When laboratory data are extrapolated to field situations, it is important to know what rates of feeding occur in the field and how they vary. This can be difficult to measure in practice. Animals in the wild are often under pressure to feed fast in order to compete effectively for food, and/or to minimise the time of being exposed to predators. Therefore, the feeding rates achieved in laboratory study (or assumed in the model) have to correspond to maximum rates occurring in the field (EFSA 2009). Methods already exist for estimating food intake rate based on allometric equations for daily energy expenditure of wild eurythermal animals combined with energy and moisture contents and assimilation efficiencies for different foods (Crocker 2005). If information about feeding habit of studied species is not available, hypothetical scenarios may be tested for realistic feeding patterns. The constant uptake of toxicant per unit time was used in all presented scenarios, but testing scenarios with varying ingestion rates would also be possible. Moreover, probabilistic approach allowing to incorporate the full range of values for ingestion rates, and to quantify impacts of variability and uncertainty on risk seems to be good option for real field situations. Similarly, the possible way to include high variability in kinetics parameters between individuals can be by replacing worst-case combination of single fixed values for k a and k e with their distributions and cover the full range of outputs.

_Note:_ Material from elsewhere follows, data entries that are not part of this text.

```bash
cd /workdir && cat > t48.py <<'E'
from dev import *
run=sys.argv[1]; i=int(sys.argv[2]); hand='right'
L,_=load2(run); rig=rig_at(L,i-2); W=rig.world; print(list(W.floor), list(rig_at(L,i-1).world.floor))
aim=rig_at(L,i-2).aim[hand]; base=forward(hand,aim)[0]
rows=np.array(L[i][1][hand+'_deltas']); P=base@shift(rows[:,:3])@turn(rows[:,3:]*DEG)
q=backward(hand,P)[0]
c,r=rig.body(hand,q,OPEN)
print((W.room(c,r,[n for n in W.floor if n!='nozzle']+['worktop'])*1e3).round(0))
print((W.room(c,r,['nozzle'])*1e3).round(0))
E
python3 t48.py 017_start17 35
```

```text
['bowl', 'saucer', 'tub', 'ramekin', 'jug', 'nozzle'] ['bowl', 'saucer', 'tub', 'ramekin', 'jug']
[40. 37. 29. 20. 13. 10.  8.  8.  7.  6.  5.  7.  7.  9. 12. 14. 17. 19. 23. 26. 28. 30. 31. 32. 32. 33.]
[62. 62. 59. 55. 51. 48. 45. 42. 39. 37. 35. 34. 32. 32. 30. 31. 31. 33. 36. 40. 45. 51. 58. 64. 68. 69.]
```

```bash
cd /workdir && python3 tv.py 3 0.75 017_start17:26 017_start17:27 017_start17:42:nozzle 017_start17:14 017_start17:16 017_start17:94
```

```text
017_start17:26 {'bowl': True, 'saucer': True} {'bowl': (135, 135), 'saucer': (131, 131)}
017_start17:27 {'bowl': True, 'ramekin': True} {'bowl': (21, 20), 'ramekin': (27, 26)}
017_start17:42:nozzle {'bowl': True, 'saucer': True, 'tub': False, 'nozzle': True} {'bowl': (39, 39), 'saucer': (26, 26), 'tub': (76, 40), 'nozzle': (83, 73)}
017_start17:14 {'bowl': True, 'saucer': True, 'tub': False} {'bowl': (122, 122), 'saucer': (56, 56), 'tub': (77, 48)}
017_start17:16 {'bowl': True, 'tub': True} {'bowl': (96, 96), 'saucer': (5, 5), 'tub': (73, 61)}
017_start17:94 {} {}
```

One of the major challenges for birds and mammals is long term risk assessment, where endpoints estimated from long-term laboratory studies carried out under constant exposure have to match field exposures, where both concentrations in the food and the amount of the food eaten may vary substantially both temporally and spatially.

TK provides additional information if there is strong variation of exposure and/or if internal exposure changes slower than external (rates of TK processes are limiting). Therefore TK is especially relevant for birds and mammals usually exposed by uptake of contaminated food only during feeding times, so usually in the range of a few hours. If long-term exposure needs to be tested, growth of an animal may also need to be taken into account together with the chemical’s half-life; and the amount of pesticide incorporated naturally into food may differ from what is observed in gavage dosing (Smith et al. 2009). Moreover, some animals have developed mechanisms that enable them to avoid contaminated food. Although it is hard to determine precise mechanisms for any given pesticide, avoidance is commonly seen in dietary studies and has the potential to reduce exposure, and hence risk, in the field as it prevents body burdens from reaching harmful thresholds (EFSA 2009; Thompson 2007).

Conclusion

Simple one-compartment model with first-order kinetics can be used to predict the internal dose of thiamethoxam in small mammals for the purposes of risk assessments. Our results indicate that rats exposed to thiamethoxam via diet will have lower maximum body burden than those exposed via oral gavage, and the slower they eat the lower the systemic exposure. The model may be re-parameterized for further mammal and avian risk assessment of different chemicals and used to describe TK for other chemicals and for a range of feeding rates that cover animals’ feeding behaviour in the field. We have outlined some critical assumptions that need to be checked before developing such models for other chemicals, and made suggestions to how the assumptions may be checked. We conclude that toxicokinetic models are promising for wildlife risk assessments, but good understanding of feeding patterns is needed for accurate estimation of chronic risk.